Two years earlier, FBI agents in Las Vegas got a court order giving them the right to listen in on a system much
like OnStar (though the company was not identified in court papers). The agents had access to the conversation in
one suspect's car for thirty days before the company got cold feet and asked a federal court to block the
eavesdropping. Another company called Networkcar promises to track a vehicle and monitor its performance for
$1,000. The service offers remote sensors that automatically send the information to a tailored page on the Web.

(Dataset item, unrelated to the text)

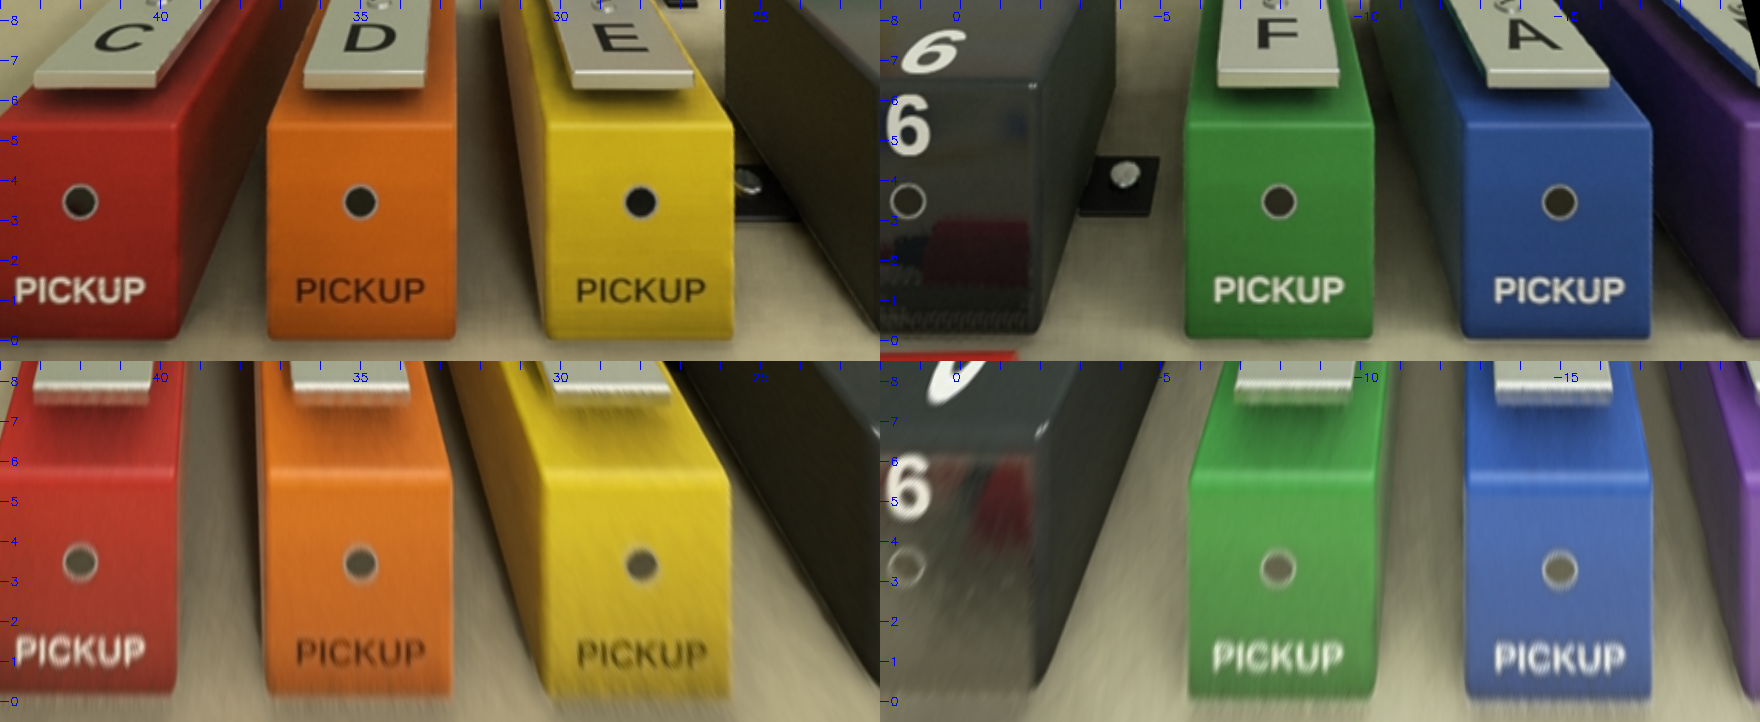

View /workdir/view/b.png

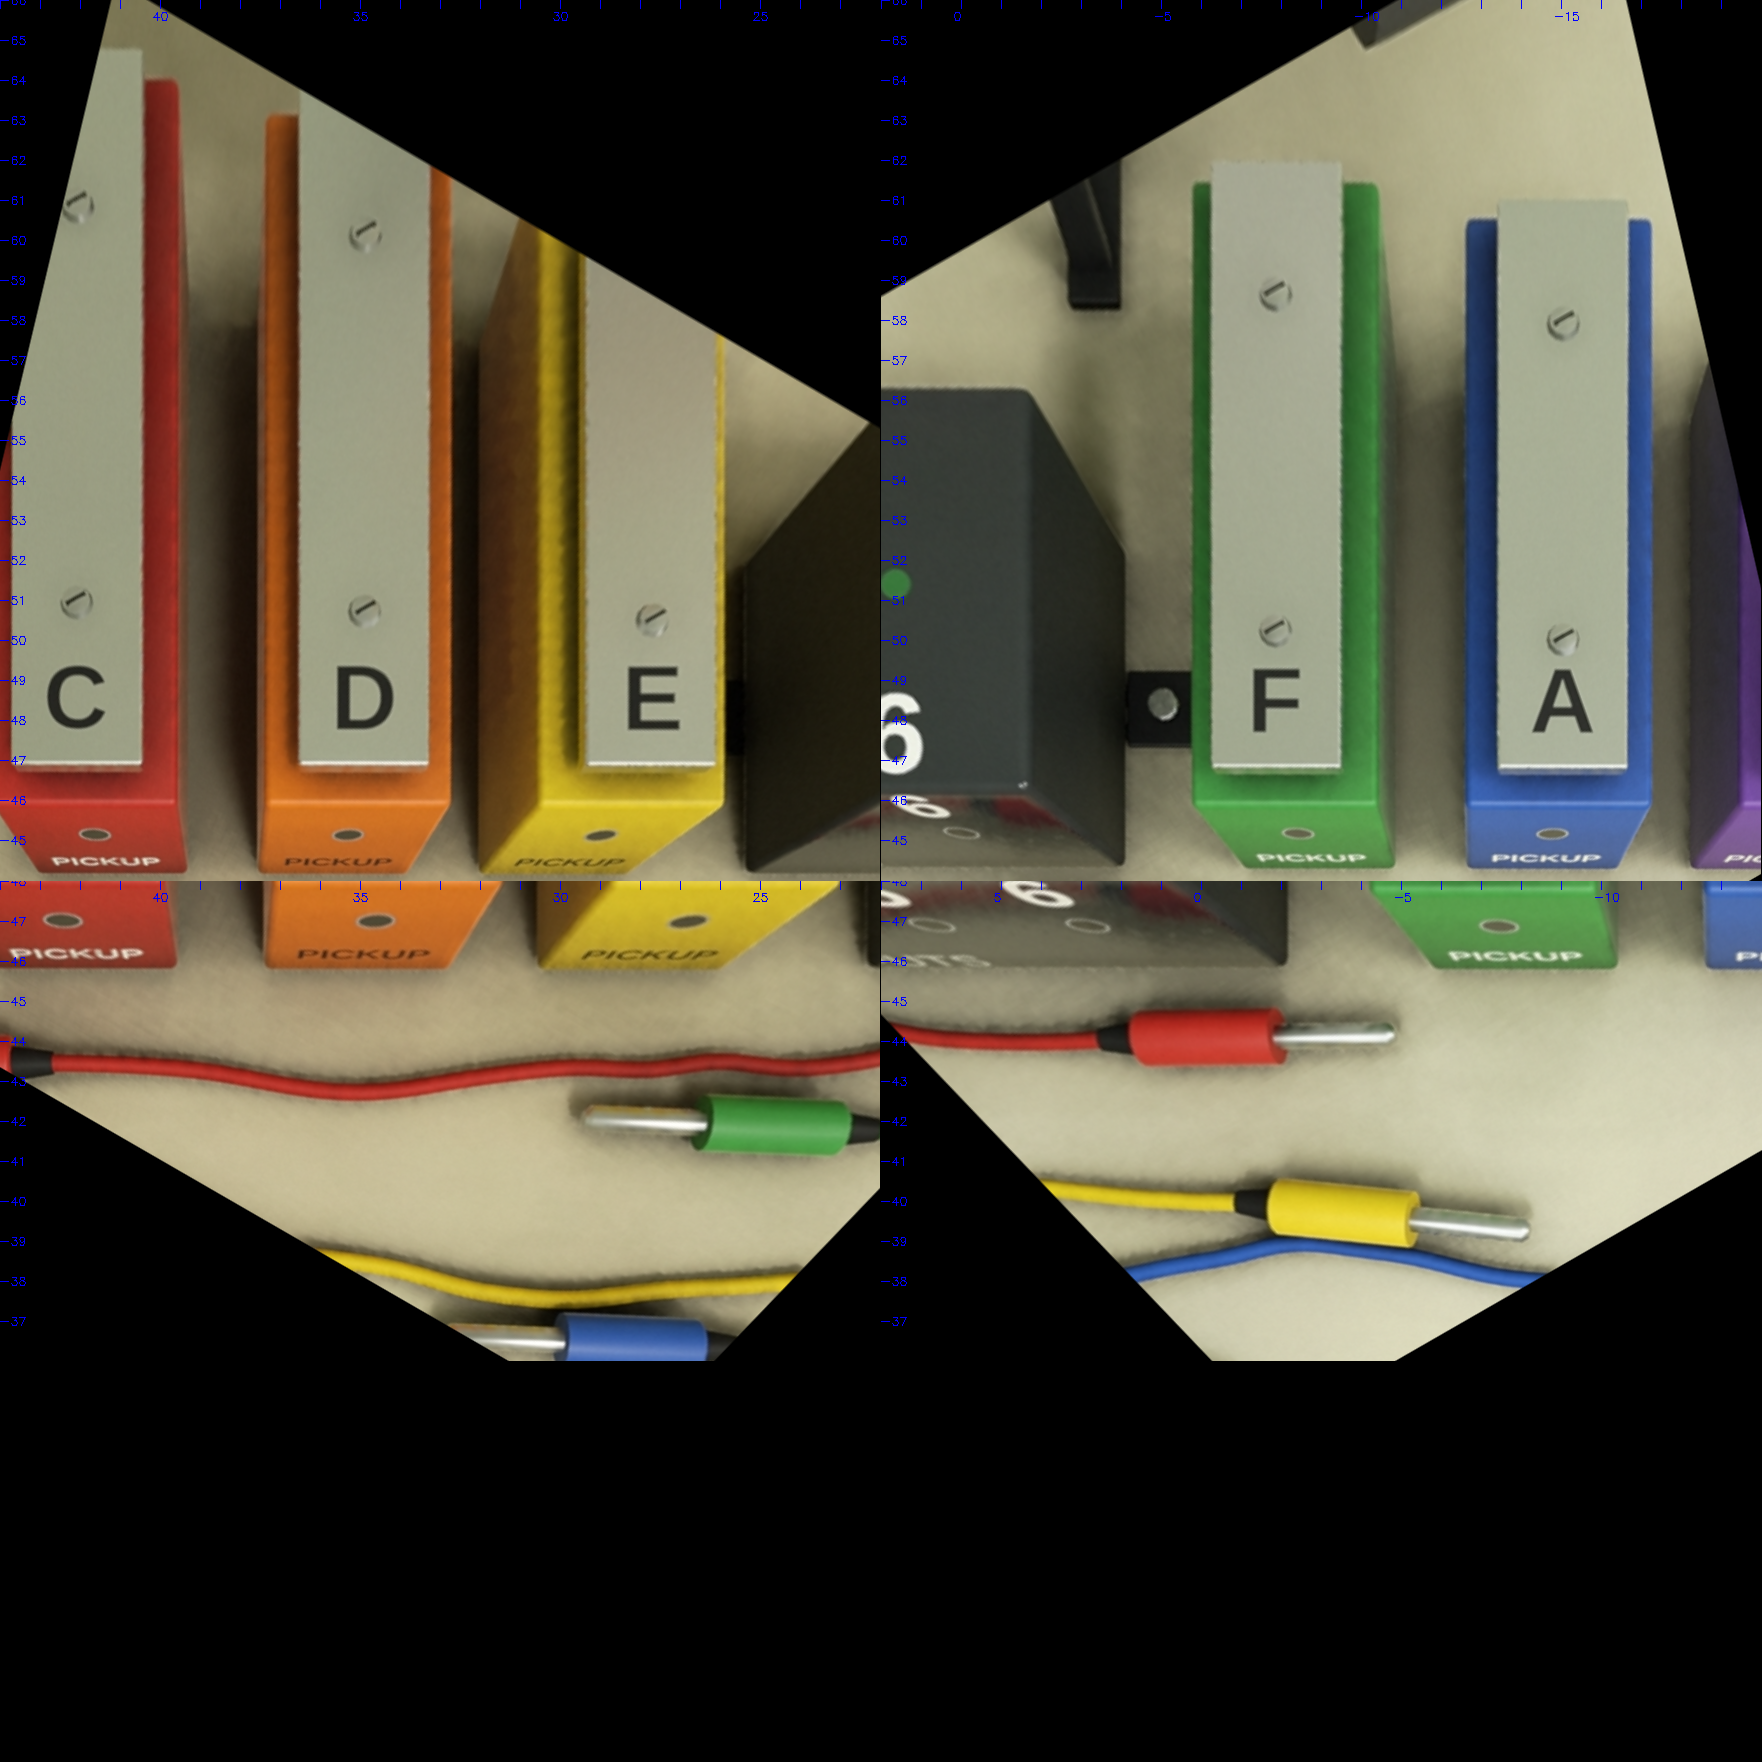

Among other things, it uses a GPS system to record the history of the vehicle activity. Parents use the system to
watch where their children go. Some Marine Corps officials are using it to track their own drivers.
Another tracking system is in the works by the company called TransCore. They're the company that operates the
electronic E-ZPass toll systems. Now TransCore wants to use paper-thin transponders - RFID tags affixed to the
windshield - that would enable government agencies to electronically track whether motorists have proper insurance
coverage, registration, or unpaid traffic tickets. Not surprisingly, the company promotes the service as a
convenience to drivers. It came up with a snappy acronym - EVR, short for electronic vehicle registration - to
underscore the idea. "Motorists can take advantage of increased speed, convenience, and accuracy as a result of EVR
at inspection centers. Using EVR, vehicle information such as VIN, make, model, and license plate number is
automatically transmitted to a database for inspector to validate data and perform inspection. After inspection,
updated information is loaded to a DMV database for inter-agency use."
In selling the idea to government agencies, TransCore stresses the potential efficiencies - and homeland
security benefits. "Government agencies lose millions of dollars each year due to an estimated 7 to 15 percent of
vehicles not compliant with annual registration requirements, which trickles down to tax payers and law-abiding
citizens who foot the bill," the company's promotional material says. "Increase the level of coverage without
significantly increasing the number of agents and ensure public safety using spontaneous monitoring in the face of
AMBER Alerts, Homeland Security Threat Level Advisories, or special events that cause traffic congestion."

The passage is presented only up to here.